C'est un conte burlesque, je ne vois pas d'autre manière de le qualifier, que ce Chevalier inexistant d'
Italo Calvino. le conte (son thème, son but), on en suit le fil au début, du moins le croit-on.
L'homme parfait, celui qui montre tant de bravoure en toute chose, qui n'échoue jamais et réussit tout à la perfection, mais aussi applique toutes les règles, tous les principes, tous les préceptes, même les plus absurdes, n'existe pas. du reste, quand il se manifeste sous la forme du chevalier inexistant, il agace ses comparses, qui l'évitent et l'ignorent. Et, au fond, le détestent. Car ce parangon de vertus n'a aucune empathie pour son prochain. Se tenant sur le droit fil de l'exact vérité des circonstances et des faits, dénué d'humour et de souplesse, il est d'une froideur mortelle, incapable de sentir ni l'amour ni l'amitié d'autrui. En un mot, il ne vit pas.
Il a son exact opposé. Son écuyer Gourdoulou vit tout et adhère à tout ce qui l'entoure. Etre fantasque et sympathique, il est tant attiré par la vie qu'il s'y vautre sans retenue et s'y perd. Si le chevalier sait qu'il n'existe pas, Gourdoulou ne sait pas qu'il existe. L'un a une conscience trop aigüe de lui-même, qui ne le rend pas heureux, l'autre en manque dramatiquement, et ne peut profiter de son bonheur d'être.

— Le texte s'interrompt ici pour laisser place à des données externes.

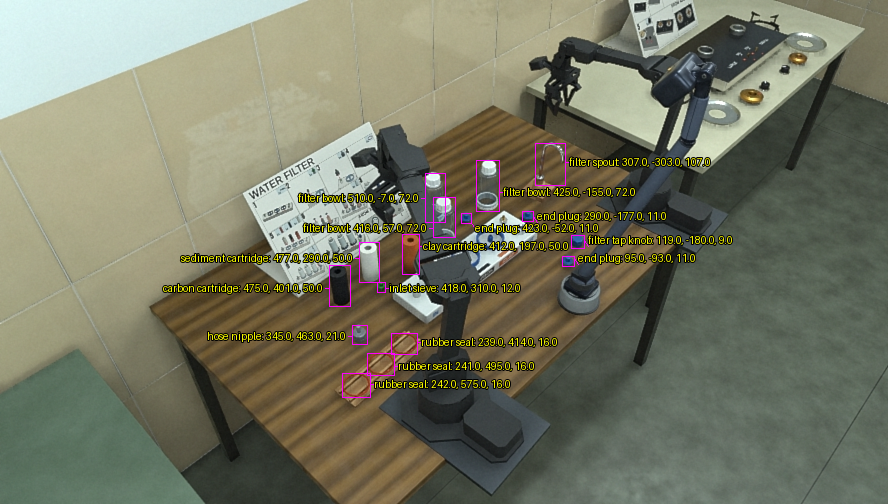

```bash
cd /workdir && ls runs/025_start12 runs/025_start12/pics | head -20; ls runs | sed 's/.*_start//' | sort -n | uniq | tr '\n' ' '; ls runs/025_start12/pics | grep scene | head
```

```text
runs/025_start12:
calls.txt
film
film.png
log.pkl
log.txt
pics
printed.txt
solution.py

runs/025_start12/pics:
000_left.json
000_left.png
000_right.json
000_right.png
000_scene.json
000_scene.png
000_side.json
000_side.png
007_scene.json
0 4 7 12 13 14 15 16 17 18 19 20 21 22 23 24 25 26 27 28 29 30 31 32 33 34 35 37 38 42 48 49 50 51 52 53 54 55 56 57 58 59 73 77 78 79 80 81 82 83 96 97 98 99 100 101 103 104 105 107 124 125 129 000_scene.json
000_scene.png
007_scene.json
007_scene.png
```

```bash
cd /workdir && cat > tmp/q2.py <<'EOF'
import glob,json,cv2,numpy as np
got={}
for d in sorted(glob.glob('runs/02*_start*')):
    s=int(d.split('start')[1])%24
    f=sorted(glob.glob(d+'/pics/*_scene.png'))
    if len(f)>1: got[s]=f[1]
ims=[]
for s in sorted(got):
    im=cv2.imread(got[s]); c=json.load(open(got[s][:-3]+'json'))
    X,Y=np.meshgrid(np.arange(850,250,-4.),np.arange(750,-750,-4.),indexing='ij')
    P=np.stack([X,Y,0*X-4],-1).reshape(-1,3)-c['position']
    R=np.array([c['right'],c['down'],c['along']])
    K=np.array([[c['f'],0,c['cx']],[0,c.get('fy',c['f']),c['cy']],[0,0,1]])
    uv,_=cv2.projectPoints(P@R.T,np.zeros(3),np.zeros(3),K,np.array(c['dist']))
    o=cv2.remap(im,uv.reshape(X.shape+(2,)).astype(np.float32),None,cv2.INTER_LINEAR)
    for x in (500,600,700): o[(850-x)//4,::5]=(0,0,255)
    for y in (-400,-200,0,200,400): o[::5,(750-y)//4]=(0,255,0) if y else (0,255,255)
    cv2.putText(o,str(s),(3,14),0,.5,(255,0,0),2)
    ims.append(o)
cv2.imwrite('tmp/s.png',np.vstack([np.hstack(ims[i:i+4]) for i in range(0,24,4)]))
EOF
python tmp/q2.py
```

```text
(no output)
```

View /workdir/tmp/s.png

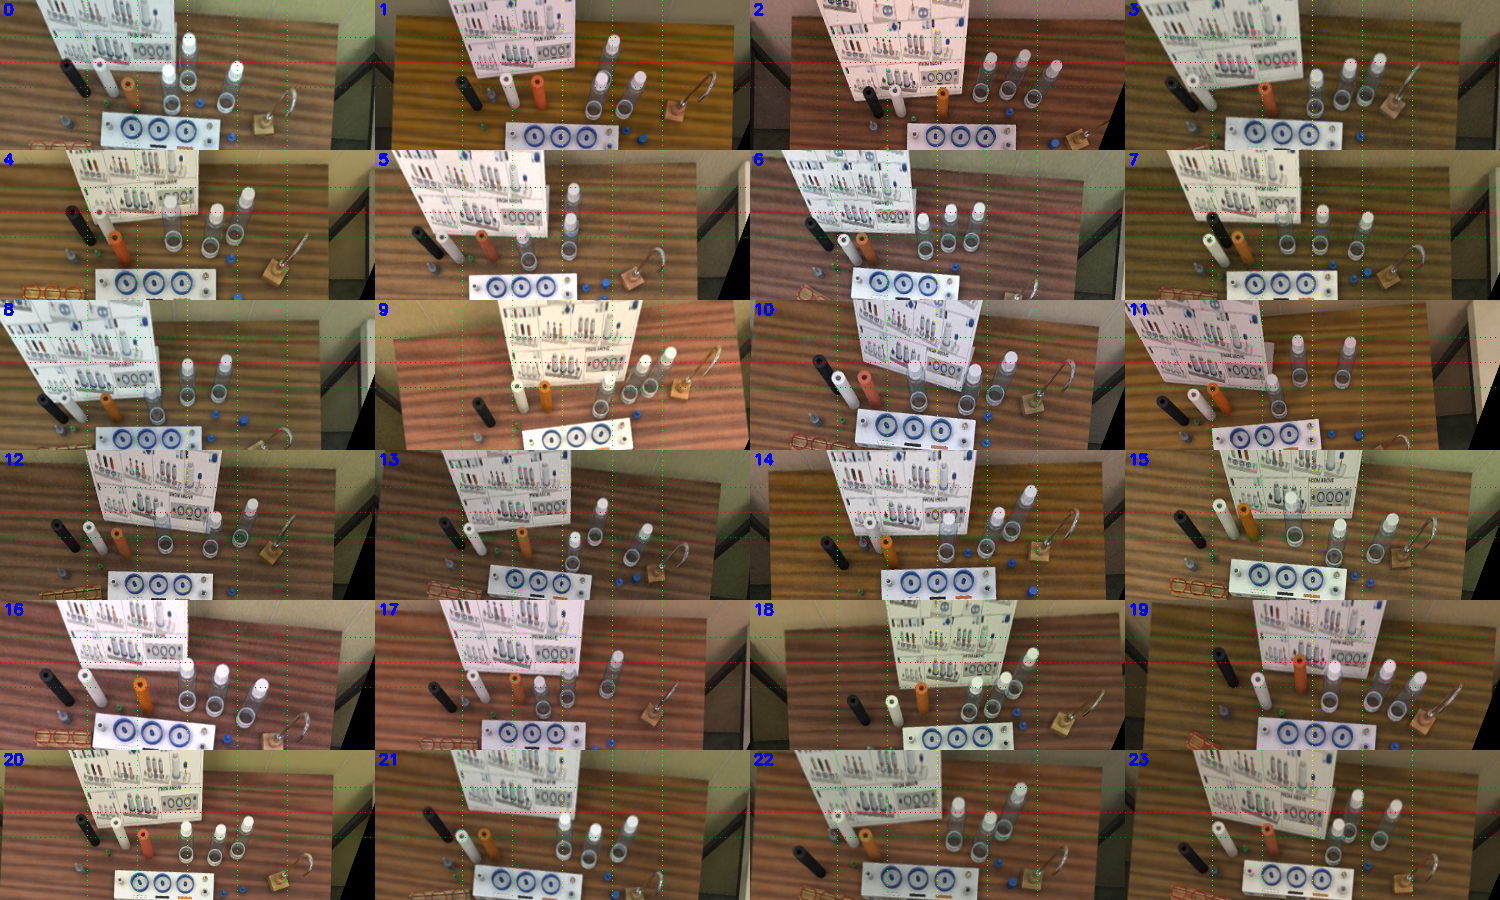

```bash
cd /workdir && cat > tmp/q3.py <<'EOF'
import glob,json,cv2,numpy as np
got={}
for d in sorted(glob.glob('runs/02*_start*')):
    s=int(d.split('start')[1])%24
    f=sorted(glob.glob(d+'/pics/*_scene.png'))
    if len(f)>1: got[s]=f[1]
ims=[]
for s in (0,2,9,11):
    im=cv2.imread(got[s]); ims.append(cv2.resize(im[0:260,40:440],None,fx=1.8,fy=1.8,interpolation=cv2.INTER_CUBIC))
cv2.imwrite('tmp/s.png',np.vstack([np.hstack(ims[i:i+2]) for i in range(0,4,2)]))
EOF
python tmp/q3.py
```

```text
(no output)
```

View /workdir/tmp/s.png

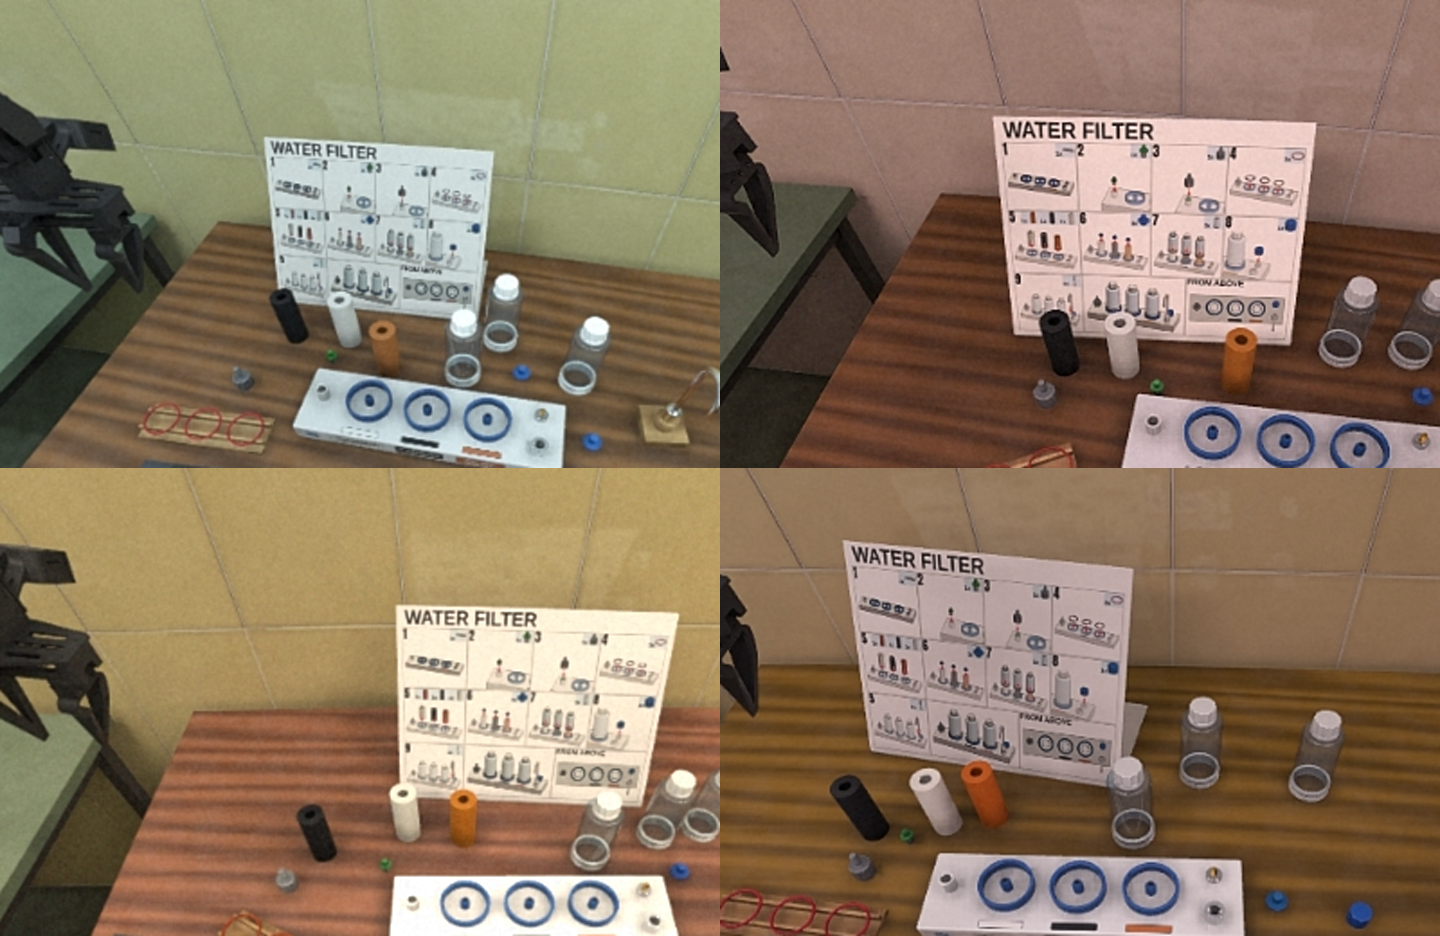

On aurait pu s'arrêter là. Mais
Calvino complexifie son petit théâtre. Il y a aussi l'apprenti chevalier Raimbaud qui admire celui qui n'existe pas, rêverait d'être comme lui, et va de déception en déception en tentant de gagner son amitié. Et puis, pour boucler la boucle, il y a encore Bradamante, femme guerrière, amoureuse de celui qui n'existe pas. Amoureuse d'une image, donc, et non d'un homme, perdue dans sa croyance que cet homme idéal, fantasmé et rêvé, existe bel et bien en la personne du chevalier inexistant.
Je vous passe Thorrismond et Sofronie, qui surgissent au milieu du récit pour le relancer (il en avait un peu besoin…) et qui, de fil en aiguille, dénouent un imbroglio dans un twist final digne d'une pièce de boulevard. La toute fin amène notre Bradamante, en un nouveau twist, à comprendre que l'homme idéal n'existe pas (de fait,
le chevalier inexistant, etc, mais je crois que vous avez compris…) et de se tourner enfin vers le jeune Raimbaud, qui est un homme véritable avec toutes ses imperfections, mais qui fera bien l'affaire.
J'ai lu cette trilogie d'
Italo Calvino (
le vicomte pourfendu,
le baron perché,
le chevalier inexistant) au début des années 80, à une époque où on portait aux nues ces courts récits. J'avoue avoir été un peu déçu. Je me suis ennuyé. le texte a vieilli. Il n'a pas la force que je croyais y voir dans ma jeunesse, ou bien j'ai perdu la capacité de percevoir cette force. Allez savoir.